There were those who believed that the High Council would reject the petition and that Garron Thayla would be dispossessed, his ‘father’ and ‘mother’ both forced to reject him.

“I loved him from the moment I set eyes on him,” Lady Thayla said to the three women who looked kindly upon her. “He was my son. I watched him grow into a fine boy. I saw him take his place at the academy and achieve so very much. When he transcended, his father and I were so very proud. And when he told us that he was in love with the daughter of Lord Arunden, we couldn’t have been happier. But now… if the High Council rules against us… now he is a stranger to me. My son… my son died at birth and this young man who I thought... He is nothing to me.”

“You love him as your son,” Marion reminded her. “Lord Thayla does, too. That is what he told the court. That is what he is telling the High Council right now. That Garron IS his son, regardless of blood. And no matter what they decide, how you feel about your son won’t change.”

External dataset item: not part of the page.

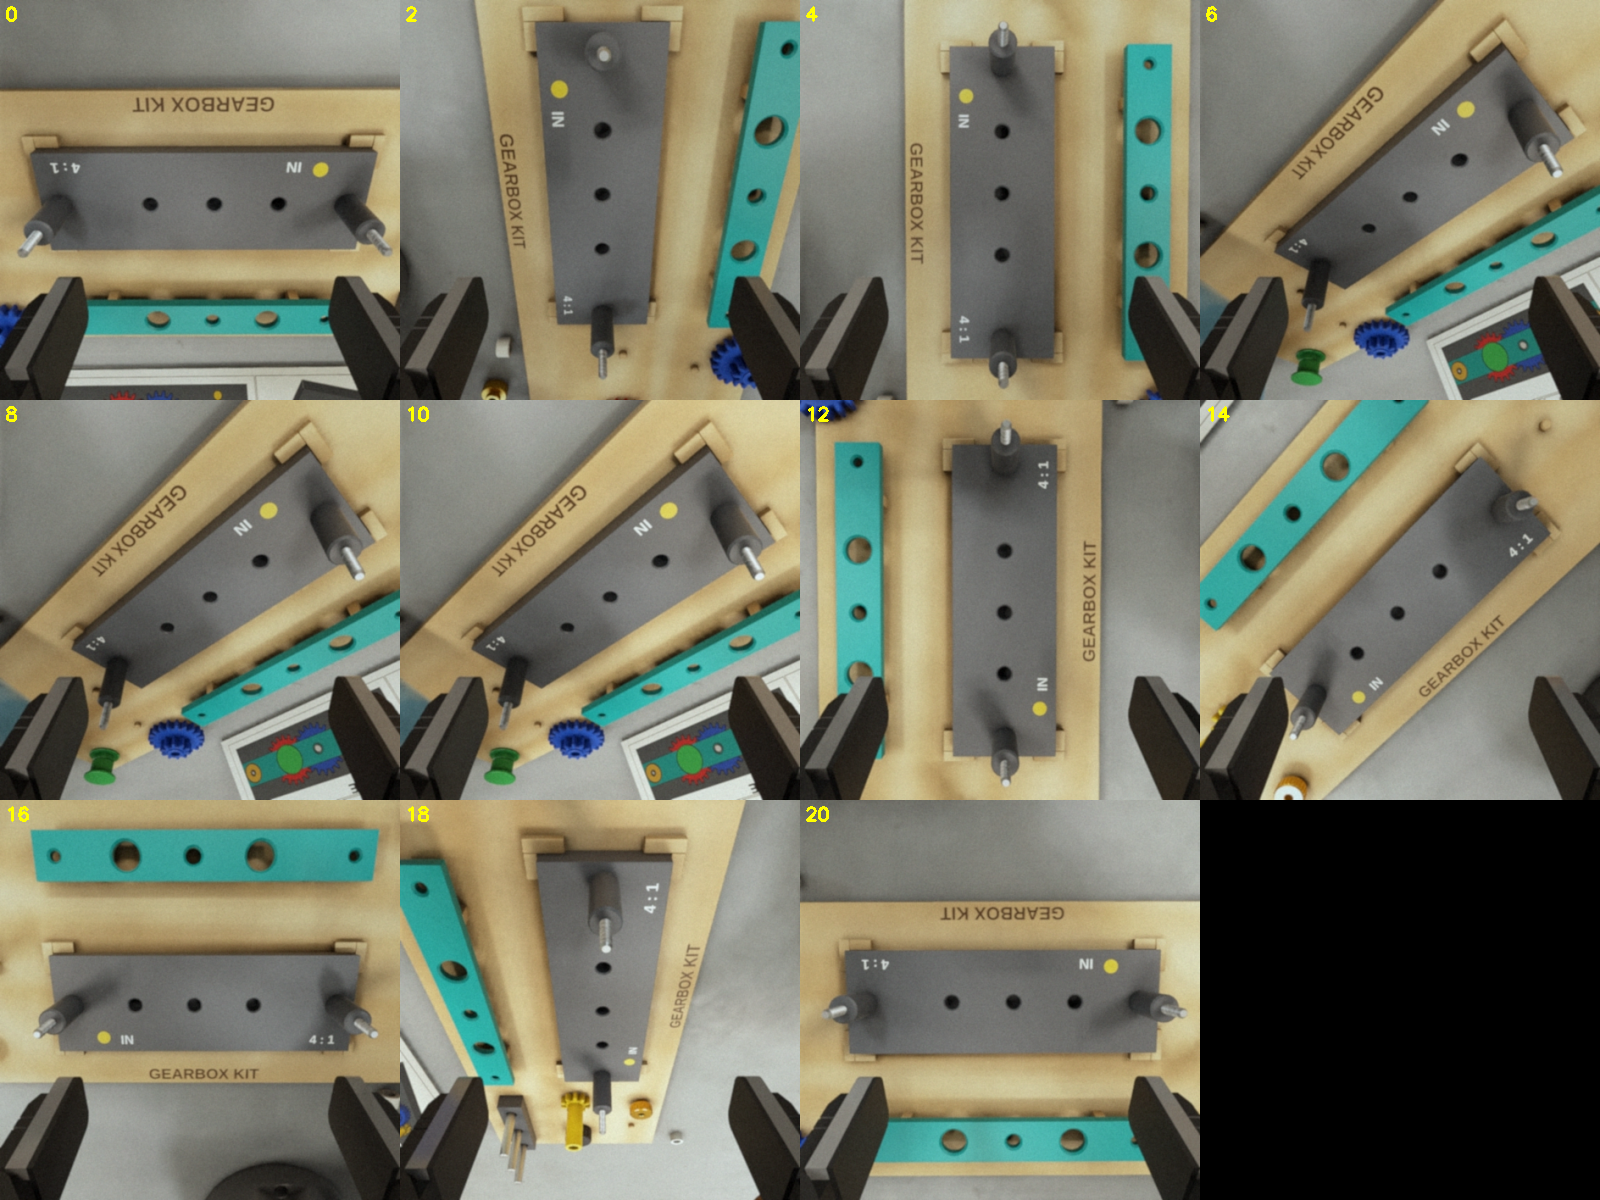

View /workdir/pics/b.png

“Yes, it will,” she insisted. “Because I won’t be ALLOWED to love him. I won’t be allowed to be proud of his achievements. Not that he would have anything to achieve. What will become of him if we are forced to disown him? What life will he have as… nothing more than a Caretaker?”

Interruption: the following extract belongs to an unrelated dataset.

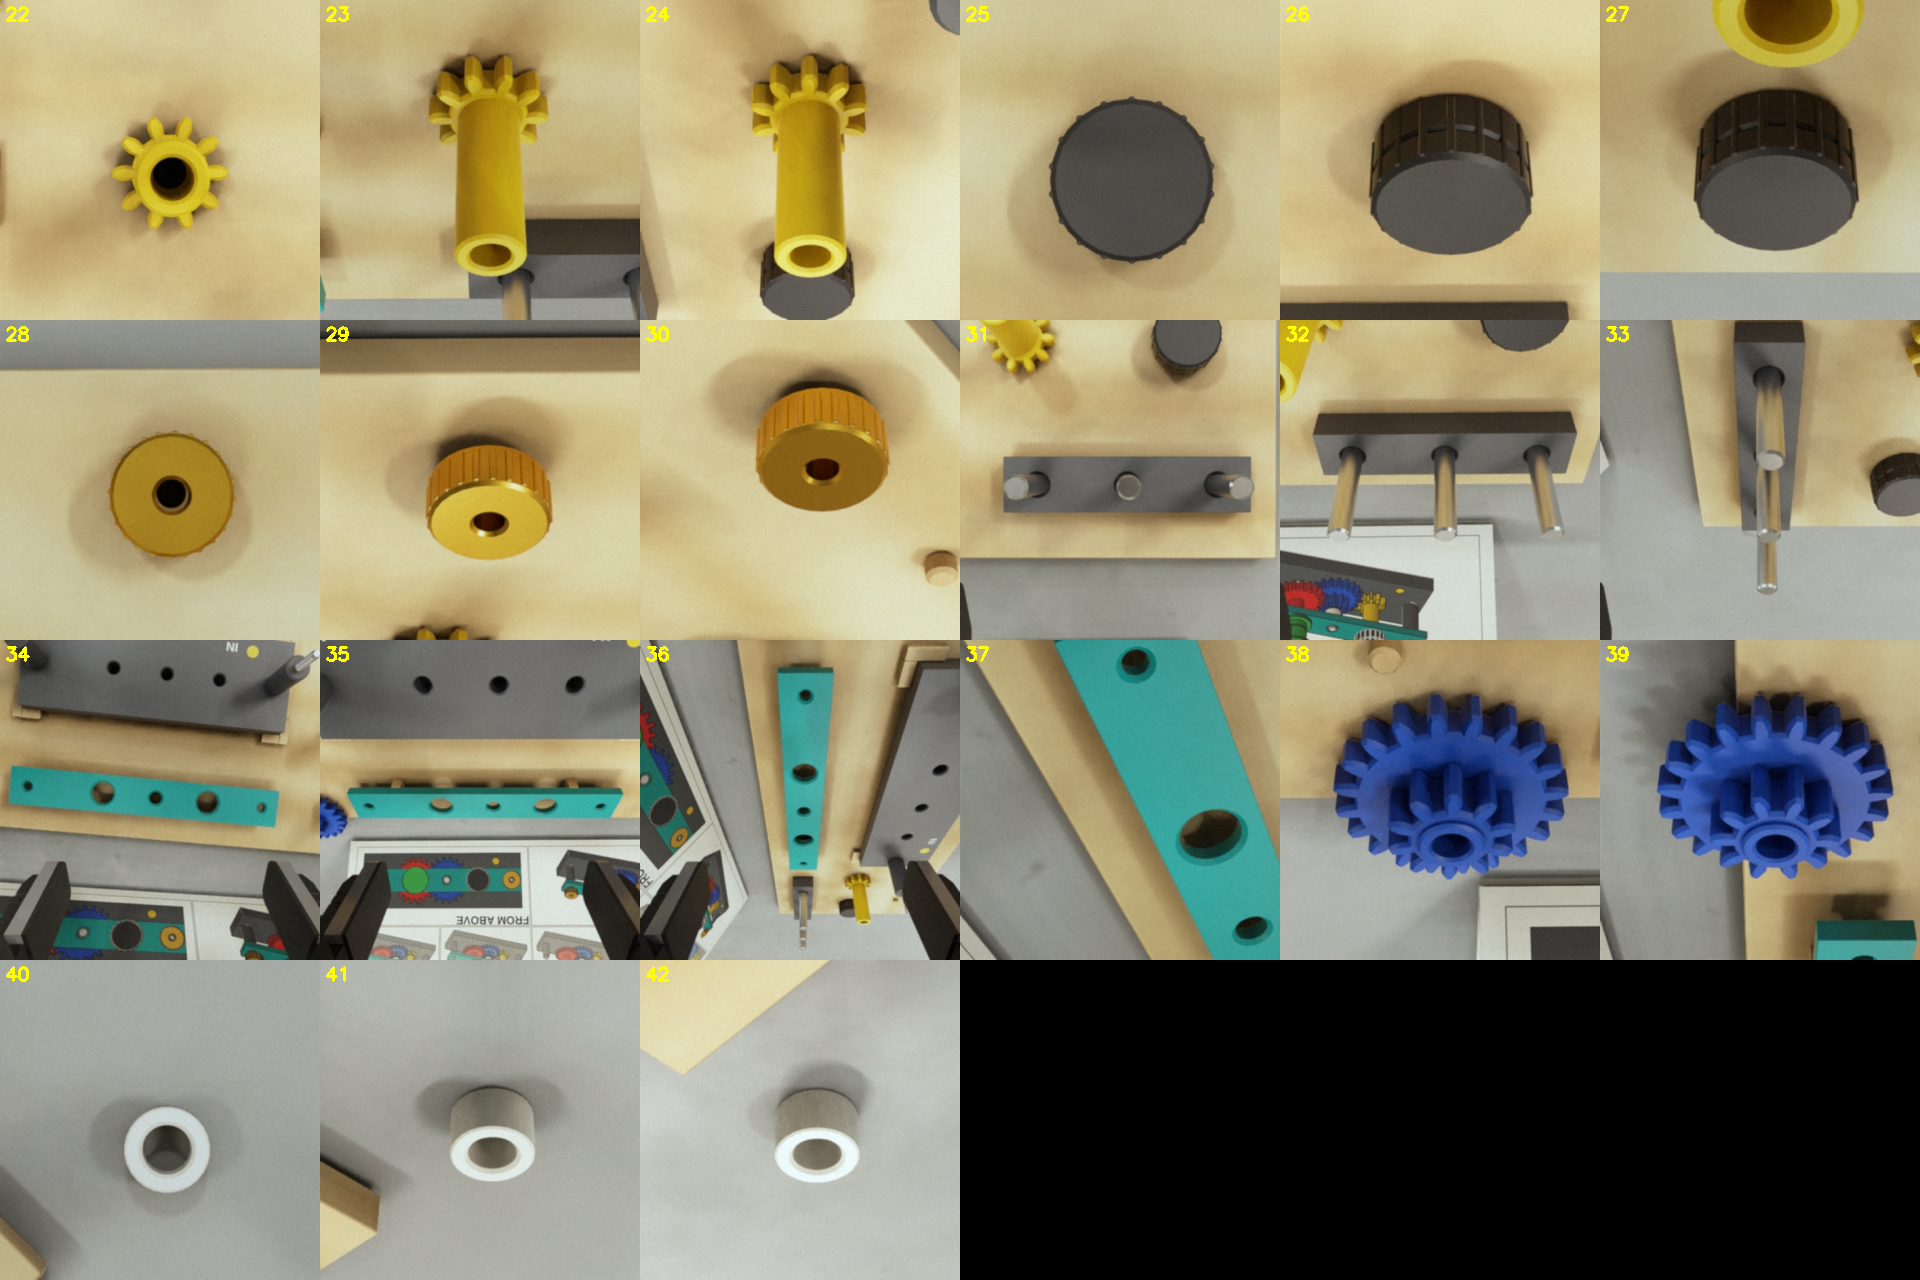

Nobody could answer that question. Or nobody wanted to answer the question, because they knew what the answer would be. Garron was well qualified, of course. He was a graduate of the Arcalian Academy. He was a transcended Time Lord. But if he was disowned by his family his chances of any kind of work in government, in the civil service, in the diplomatic corps, any of the jobs open to the sons of Oldbloods, would be closed to him. He might manage to secure a low position in the Chancellery Guard or even in the Transduction Barrier Traffic Section or some such place. But it would be a poor job with little reward.

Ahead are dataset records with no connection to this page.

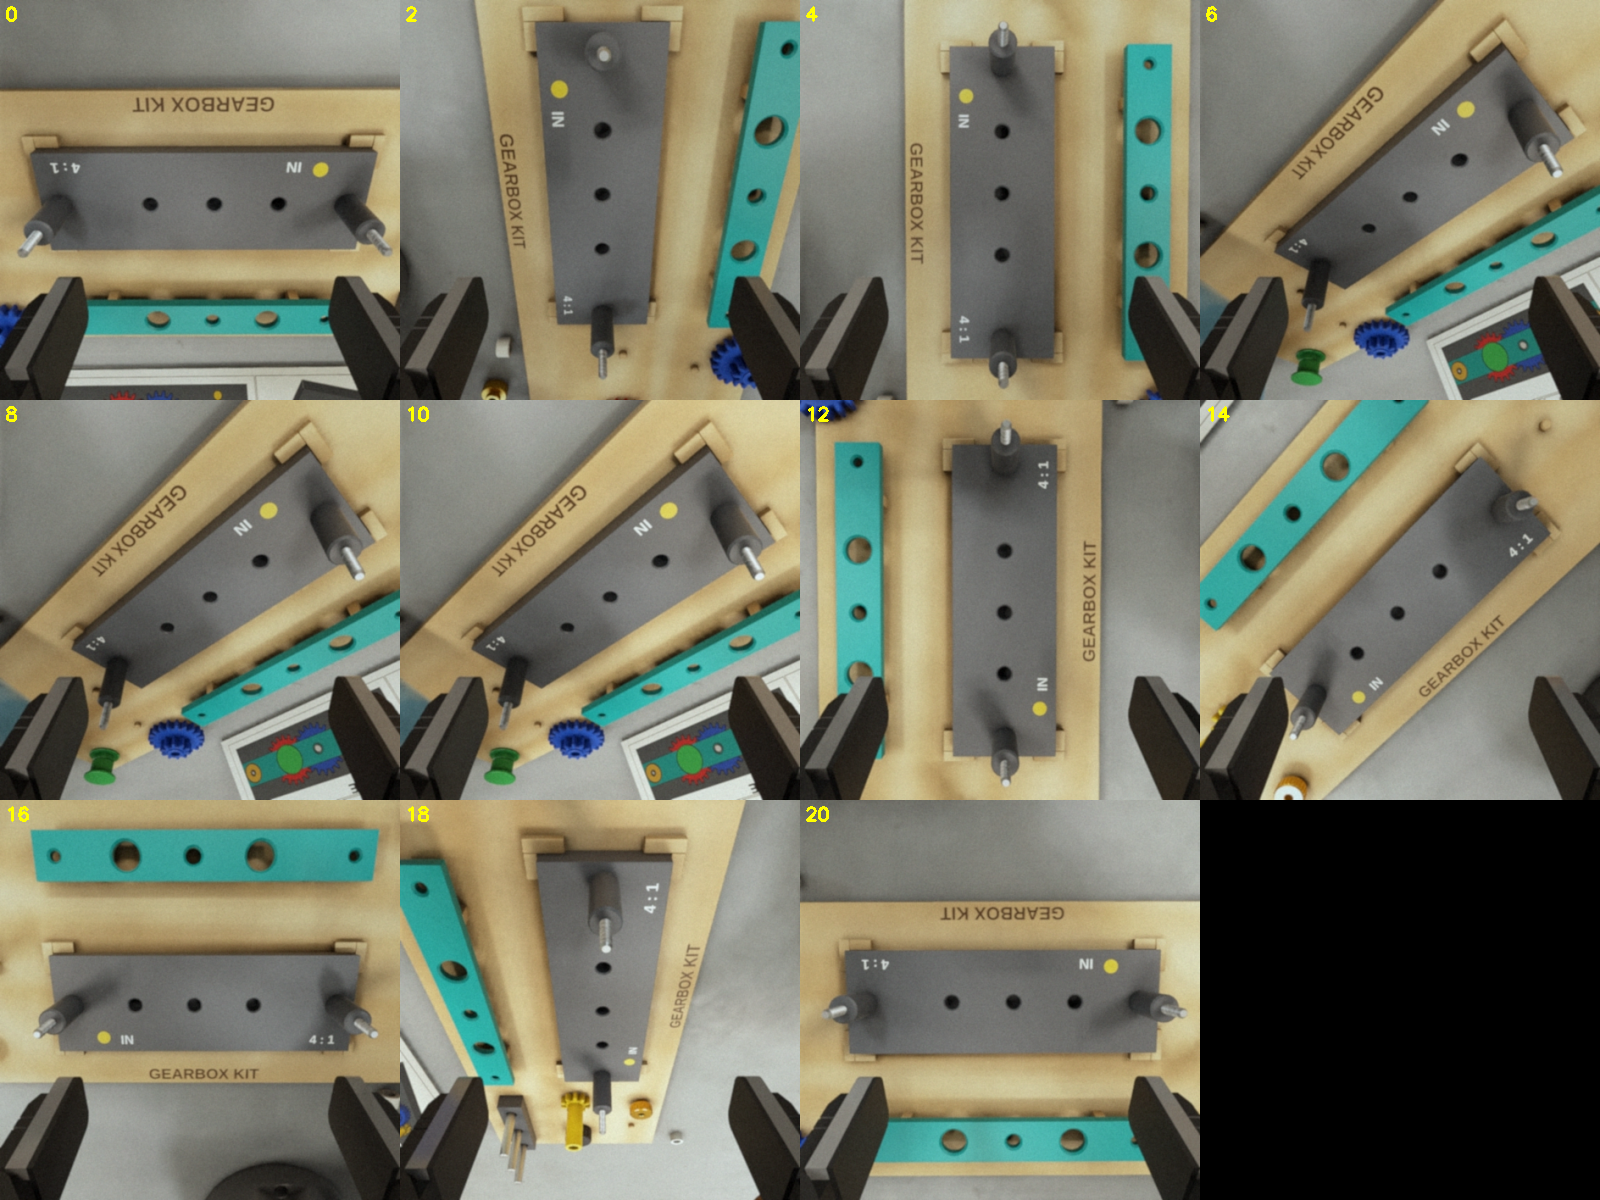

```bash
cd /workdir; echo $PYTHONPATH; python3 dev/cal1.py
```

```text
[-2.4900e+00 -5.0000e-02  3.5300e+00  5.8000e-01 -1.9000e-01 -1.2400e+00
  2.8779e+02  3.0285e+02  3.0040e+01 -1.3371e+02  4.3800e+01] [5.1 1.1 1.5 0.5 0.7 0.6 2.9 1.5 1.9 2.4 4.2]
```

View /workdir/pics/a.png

And his marriage prospects would be gone. Even if the High Council ruled in favour of him nobody was sure whether his Bond of Betrothal would still stand. Lord Arunden had refused his communications. His daughter was forbidden to contact him in any way.

There was a sudden silence in the restaurant, and then the conversations resumed in much louder and more animated levels. Marion looked around and gasped as she saw Kristoph coming towards the table. He was accompanied by Lord Thayla and by Garron. Lady Thayla turned and then stood, hesitantly. She looked as if her legs were barely holding her up. Calliope waved to the Maitre-D and indicated that four more chairs were needed at their table. Marion reached out her hand to Kristoph as he quietly sat beside her.

“Did it… was it all right?” she asked.

“It was,” he answered. “The High Council accepted his petition. Garron is officially declared as the son and heir of the House of Thayla. He is Olan and Dessia’s son, regardless of blood. And anyone who questions his lineage is in breach of the judgement of the High Council. And that includes Mauri Arunden. If he refuses the Bond of Betrothal now, he will be prosecuted for Breach of Promise. Garron will be able to marry his sweetheart.”

“I’m glad,” Marion said. “Was it… the vote… how close was it?”

“VERY close,” Kristoph admitted. “I feared it might come down to the President’s casting vote. There were some who objected. You can probably guess which ones – the same traditionalists who still think our Alliance was the doom of Gallifrey. But there were enough forward thinkers to carry the vote. The President’s endorsement was given. It cannot be undone.”

Geollo brought chairs. The newly restored family sat and enjoyed lattes with their friends. No doubt there would still be hurdles to cross. They would still be the subject of gossip for time to come. But they had each other, and they would get through it together.